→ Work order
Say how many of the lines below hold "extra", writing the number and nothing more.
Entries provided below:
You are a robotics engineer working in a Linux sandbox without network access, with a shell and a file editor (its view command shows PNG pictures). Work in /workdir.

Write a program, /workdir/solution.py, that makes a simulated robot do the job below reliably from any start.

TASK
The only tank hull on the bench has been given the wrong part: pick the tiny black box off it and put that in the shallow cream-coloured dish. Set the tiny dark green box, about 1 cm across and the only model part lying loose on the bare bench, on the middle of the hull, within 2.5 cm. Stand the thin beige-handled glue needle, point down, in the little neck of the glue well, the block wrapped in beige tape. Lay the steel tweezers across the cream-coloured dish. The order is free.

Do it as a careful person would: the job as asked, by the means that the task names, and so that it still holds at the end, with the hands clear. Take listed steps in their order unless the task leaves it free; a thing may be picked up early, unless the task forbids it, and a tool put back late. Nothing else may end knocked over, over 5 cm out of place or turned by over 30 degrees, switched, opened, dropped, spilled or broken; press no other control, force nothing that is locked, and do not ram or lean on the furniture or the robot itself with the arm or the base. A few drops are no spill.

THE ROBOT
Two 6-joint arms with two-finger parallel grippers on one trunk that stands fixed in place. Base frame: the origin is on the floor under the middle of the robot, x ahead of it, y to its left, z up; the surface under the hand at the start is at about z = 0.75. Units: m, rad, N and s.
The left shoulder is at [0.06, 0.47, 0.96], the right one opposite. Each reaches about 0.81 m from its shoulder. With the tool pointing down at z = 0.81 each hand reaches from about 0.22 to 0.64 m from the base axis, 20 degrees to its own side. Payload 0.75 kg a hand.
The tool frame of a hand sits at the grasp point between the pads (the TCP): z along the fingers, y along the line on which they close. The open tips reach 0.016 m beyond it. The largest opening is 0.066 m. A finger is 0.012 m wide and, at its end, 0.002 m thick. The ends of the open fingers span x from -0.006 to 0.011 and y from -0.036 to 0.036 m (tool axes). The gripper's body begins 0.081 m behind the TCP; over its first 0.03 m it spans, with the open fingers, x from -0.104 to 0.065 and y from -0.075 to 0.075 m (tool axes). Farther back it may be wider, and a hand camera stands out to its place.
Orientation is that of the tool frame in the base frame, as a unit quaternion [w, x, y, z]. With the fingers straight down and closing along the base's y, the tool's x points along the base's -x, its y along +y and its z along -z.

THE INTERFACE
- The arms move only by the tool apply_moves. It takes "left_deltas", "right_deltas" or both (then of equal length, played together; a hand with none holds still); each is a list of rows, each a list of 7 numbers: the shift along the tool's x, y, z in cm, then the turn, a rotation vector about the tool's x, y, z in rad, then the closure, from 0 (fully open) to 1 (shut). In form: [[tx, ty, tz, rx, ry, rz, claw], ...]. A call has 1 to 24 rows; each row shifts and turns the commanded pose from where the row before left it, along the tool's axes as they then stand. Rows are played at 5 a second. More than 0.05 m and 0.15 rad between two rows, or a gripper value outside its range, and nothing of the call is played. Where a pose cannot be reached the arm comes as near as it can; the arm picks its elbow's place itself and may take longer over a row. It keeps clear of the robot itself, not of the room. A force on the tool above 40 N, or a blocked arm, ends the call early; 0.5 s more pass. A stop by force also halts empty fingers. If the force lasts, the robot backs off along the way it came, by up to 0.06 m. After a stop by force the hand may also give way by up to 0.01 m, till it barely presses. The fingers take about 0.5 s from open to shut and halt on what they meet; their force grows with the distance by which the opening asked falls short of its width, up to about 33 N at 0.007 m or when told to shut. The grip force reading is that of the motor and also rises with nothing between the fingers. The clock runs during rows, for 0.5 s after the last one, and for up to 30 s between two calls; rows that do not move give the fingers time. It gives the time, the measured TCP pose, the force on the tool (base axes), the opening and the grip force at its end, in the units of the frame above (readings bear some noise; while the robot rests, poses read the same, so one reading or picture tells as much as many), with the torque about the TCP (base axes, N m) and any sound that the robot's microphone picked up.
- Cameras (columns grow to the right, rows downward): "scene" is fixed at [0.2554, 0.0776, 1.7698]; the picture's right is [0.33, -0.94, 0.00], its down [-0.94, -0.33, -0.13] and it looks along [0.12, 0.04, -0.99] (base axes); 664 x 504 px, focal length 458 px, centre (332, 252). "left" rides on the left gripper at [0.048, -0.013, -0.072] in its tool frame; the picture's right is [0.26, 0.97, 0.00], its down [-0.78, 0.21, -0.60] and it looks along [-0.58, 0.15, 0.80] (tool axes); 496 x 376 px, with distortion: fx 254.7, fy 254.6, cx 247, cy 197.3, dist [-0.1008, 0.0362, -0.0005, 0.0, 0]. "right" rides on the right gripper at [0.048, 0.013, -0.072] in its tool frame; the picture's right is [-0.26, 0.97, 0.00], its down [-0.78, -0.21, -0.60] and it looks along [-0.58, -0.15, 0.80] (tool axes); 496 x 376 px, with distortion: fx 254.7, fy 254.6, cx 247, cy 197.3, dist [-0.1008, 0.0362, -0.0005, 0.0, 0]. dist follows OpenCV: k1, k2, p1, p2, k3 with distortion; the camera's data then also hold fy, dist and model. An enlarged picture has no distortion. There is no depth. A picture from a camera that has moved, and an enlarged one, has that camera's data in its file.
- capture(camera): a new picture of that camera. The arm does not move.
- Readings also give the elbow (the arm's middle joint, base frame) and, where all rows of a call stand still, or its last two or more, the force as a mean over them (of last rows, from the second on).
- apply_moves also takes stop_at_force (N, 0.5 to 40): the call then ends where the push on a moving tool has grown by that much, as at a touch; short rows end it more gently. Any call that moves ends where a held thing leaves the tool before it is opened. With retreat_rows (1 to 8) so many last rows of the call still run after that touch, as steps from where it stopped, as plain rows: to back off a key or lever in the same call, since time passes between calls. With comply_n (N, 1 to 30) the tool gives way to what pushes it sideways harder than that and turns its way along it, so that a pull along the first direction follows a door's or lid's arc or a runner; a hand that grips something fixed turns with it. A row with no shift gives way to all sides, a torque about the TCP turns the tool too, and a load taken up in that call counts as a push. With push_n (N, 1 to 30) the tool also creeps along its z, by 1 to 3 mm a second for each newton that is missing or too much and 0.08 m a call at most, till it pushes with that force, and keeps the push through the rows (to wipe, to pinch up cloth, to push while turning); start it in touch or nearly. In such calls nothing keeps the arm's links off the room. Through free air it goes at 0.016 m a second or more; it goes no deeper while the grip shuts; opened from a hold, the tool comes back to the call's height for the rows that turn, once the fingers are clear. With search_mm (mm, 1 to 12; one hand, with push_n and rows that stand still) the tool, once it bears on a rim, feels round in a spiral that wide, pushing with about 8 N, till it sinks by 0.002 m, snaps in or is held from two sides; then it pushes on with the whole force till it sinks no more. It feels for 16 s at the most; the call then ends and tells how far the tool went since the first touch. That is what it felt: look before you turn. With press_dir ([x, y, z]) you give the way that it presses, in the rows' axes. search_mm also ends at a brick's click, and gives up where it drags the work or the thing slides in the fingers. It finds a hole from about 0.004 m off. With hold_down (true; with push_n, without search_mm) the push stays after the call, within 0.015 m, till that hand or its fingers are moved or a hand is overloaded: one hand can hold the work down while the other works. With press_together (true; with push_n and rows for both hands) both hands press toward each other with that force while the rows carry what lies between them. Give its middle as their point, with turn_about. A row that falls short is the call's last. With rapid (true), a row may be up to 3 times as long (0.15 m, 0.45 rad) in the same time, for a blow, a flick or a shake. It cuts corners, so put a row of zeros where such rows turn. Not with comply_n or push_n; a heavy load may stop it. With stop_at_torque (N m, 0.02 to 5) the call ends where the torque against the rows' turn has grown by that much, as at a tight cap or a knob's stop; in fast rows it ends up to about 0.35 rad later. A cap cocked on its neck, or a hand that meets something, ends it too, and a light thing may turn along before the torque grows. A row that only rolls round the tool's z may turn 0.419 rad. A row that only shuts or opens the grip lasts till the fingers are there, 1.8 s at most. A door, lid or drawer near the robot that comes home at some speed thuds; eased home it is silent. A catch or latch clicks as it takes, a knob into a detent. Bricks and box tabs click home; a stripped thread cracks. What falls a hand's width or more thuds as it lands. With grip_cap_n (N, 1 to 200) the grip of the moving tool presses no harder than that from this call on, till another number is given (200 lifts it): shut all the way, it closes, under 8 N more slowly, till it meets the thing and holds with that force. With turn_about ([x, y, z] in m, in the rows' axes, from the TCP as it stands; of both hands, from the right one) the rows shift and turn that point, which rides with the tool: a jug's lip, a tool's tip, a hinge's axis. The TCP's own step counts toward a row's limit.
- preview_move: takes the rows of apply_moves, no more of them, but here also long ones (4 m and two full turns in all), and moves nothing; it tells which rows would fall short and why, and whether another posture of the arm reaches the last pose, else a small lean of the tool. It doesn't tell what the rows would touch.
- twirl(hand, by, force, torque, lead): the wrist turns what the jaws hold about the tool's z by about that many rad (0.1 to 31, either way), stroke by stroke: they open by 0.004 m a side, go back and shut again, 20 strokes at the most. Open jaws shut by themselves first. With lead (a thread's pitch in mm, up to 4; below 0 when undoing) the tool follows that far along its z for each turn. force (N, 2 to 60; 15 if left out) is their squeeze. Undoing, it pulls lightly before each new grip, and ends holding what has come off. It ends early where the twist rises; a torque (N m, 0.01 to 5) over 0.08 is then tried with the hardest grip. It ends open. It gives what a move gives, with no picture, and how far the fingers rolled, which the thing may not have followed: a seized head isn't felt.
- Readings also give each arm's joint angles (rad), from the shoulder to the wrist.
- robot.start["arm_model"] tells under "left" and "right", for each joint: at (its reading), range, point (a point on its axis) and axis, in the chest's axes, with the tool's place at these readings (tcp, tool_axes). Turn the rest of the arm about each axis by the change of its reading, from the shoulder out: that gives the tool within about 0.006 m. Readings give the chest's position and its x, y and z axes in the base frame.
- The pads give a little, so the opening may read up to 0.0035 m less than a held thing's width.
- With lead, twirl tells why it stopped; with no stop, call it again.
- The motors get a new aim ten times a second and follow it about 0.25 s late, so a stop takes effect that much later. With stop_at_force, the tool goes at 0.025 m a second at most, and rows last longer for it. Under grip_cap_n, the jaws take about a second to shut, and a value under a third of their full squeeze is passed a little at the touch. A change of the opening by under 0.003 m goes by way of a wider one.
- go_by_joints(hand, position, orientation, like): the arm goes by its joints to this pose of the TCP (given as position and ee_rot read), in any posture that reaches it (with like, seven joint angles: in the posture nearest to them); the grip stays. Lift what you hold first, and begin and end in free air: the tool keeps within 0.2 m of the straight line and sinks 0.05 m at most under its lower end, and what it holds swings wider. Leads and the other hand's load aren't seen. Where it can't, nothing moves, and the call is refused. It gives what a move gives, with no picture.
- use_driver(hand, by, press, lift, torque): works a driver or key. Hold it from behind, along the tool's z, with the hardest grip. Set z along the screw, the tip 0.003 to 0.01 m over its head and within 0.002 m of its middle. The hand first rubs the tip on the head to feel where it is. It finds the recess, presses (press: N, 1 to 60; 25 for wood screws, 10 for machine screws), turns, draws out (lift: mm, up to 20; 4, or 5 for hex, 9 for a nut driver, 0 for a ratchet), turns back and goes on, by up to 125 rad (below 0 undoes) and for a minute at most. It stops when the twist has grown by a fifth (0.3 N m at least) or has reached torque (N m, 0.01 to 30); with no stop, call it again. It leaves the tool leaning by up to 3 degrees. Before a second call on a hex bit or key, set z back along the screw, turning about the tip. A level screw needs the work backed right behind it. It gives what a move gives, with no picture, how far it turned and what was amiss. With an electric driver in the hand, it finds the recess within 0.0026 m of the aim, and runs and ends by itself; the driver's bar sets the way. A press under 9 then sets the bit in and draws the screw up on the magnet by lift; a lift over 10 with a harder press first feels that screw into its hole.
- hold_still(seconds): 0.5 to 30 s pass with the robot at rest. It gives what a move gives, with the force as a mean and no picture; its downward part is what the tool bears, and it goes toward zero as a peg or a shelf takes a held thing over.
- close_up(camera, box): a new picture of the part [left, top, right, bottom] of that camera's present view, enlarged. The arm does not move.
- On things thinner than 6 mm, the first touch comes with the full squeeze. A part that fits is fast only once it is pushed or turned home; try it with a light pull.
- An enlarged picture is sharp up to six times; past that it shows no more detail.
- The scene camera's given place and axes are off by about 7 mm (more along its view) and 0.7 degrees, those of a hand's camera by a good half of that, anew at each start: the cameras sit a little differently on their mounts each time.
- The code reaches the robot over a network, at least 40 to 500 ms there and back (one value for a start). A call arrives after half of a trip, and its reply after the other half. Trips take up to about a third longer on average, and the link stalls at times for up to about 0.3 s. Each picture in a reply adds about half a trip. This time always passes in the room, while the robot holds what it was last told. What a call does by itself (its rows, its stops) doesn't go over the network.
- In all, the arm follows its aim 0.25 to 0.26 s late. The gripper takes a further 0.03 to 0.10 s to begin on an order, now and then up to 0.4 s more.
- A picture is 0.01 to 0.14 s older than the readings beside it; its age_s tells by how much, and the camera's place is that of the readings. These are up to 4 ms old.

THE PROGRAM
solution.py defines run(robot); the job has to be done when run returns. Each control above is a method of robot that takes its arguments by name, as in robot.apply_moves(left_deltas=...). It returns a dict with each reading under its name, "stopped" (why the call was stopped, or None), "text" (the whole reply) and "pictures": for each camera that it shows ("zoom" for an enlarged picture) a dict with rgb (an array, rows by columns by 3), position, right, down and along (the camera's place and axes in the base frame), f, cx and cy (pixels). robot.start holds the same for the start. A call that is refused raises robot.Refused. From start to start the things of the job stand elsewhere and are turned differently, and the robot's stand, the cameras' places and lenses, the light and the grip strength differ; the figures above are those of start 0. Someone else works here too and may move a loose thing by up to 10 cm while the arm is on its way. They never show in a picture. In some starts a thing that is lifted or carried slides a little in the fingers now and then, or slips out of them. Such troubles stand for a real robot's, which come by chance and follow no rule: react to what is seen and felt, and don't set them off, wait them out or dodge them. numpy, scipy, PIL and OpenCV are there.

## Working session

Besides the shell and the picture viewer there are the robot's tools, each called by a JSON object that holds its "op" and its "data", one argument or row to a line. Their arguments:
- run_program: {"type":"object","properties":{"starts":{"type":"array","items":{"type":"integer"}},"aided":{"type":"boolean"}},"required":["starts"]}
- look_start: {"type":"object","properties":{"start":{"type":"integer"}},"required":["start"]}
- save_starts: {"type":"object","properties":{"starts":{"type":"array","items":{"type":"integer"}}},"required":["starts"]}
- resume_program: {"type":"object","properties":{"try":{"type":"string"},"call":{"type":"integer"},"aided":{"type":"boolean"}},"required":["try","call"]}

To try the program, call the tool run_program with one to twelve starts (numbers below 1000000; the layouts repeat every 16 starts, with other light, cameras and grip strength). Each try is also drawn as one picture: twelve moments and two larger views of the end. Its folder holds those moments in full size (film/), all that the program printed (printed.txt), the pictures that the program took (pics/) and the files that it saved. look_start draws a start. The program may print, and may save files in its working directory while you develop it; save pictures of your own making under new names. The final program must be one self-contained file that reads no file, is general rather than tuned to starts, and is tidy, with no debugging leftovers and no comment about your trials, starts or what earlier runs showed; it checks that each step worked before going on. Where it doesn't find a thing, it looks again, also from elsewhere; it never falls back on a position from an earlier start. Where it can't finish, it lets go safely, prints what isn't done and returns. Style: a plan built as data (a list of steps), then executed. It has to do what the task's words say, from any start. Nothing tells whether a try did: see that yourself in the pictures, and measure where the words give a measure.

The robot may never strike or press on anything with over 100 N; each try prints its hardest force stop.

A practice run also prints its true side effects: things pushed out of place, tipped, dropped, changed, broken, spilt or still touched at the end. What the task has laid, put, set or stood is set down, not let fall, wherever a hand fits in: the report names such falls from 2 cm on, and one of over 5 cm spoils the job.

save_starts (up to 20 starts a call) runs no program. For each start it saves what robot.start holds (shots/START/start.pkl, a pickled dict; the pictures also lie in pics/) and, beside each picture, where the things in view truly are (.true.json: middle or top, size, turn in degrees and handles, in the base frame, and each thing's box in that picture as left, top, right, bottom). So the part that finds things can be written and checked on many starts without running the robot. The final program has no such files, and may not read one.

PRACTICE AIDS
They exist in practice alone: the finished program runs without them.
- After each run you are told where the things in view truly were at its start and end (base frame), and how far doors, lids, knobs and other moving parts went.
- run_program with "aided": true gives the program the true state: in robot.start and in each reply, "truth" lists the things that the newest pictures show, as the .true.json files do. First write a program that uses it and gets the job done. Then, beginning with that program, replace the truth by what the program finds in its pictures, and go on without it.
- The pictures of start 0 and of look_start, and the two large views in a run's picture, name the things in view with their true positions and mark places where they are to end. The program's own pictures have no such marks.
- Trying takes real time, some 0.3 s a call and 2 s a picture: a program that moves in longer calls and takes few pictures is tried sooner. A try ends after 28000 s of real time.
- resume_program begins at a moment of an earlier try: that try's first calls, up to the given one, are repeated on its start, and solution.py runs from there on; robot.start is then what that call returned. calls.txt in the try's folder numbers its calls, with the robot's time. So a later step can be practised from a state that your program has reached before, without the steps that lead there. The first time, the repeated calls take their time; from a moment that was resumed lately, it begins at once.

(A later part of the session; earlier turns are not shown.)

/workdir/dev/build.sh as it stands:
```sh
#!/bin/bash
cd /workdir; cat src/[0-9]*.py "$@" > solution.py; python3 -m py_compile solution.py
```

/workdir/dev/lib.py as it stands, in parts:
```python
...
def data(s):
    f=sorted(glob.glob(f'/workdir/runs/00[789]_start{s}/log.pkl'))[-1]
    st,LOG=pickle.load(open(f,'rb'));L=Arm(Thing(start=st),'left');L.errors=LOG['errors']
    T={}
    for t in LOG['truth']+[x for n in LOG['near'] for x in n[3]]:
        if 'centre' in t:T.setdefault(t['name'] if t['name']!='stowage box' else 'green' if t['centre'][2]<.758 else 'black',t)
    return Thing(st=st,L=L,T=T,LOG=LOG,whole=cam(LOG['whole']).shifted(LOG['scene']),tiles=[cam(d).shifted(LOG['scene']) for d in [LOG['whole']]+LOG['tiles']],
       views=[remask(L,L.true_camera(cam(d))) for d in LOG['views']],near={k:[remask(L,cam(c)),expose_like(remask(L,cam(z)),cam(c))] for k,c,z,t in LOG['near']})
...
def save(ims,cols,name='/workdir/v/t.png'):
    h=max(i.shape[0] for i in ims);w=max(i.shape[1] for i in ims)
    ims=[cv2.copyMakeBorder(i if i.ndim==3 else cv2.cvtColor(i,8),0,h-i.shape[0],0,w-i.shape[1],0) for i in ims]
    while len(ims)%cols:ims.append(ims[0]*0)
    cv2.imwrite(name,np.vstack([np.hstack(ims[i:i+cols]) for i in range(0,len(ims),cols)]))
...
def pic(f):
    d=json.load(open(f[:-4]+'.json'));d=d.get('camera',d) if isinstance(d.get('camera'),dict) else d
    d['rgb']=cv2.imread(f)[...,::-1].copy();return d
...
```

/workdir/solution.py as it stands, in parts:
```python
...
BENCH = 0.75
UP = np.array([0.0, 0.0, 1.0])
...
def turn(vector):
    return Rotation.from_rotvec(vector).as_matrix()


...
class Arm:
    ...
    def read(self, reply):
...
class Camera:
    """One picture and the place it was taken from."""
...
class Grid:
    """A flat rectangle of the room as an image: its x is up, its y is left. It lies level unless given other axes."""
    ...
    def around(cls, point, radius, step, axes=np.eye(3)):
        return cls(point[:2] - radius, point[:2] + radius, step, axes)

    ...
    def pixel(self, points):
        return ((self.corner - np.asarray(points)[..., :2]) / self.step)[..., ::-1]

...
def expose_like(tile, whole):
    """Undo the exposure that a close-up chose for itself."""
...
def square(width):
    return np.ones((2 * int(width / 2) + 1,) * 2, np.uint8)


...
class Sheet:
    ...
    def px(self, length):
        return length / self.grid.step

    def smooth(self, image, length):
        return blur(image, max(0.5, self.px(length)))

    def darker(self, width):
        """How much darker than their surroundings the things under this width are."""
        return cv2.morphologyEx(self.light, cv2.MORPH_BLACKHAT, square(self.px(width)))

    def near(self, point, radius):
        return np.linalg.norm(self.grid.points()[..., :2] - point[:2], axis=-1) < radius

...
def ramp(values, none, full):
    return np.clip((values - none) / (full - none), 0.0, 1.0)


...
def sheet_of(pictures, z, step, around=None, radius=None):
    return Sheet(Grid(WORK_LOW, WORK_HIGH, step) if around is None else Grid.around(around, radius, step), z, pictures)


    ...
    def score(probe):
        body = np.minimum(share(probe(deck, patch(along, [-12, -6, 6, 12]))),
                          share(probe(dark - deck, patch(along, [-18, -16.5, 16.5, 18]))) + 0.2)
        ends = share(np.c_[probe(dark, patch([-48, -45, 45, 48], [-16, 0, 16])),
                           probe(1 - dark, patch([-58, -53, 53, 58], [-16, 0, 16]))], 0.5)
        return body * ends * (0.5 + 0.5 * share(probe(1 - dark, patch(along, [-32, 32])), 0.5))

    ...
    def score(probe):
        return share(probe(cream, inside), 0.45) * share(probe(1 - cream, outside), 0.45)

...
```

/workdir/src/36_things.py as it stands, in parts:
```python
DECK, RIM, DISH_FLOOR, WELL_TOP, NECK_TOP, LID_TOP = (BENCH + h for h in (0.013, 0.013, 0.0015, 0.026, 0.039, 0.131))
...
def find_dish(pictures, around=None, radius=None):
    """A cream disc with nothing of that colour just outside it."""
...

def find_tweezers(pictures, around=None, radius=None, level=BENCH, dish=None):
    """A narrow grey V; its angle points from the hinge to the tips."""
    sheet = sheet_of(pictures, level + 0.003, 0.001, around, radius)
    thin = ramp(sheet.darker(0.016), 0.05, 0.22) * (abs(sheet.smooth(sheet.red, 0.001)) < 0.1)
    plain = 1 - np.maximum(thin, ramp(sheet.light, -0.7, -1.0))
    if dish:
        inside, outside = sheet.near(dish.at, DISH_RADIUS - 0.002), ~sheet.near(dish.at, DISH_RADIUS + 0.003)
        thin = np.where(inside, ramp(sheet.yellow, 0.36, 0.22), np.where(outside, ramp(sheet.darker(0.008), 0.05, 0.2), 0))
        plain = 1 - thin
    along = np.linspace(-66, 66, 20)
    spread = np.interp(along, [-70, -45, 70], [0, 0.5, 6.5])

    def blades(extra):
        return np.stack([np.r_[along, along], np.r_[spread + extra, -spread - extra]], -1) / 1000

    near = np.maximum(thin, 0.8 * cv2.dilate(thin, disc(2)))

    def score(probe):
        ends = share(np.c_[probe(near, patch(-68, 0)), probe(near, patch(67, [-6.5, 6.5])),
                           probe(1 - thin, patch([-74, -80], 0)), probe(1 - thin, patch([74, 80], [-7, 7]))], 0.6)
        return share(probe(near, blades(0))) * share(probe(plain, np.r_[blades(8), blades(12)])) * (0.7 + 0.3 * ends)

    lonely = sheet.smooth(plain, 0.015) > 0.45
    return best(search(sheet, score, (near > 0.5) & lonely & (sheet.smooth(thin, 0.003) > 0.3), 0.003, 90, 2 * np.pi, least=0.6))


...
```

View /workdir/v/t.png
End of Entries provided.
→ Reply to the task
2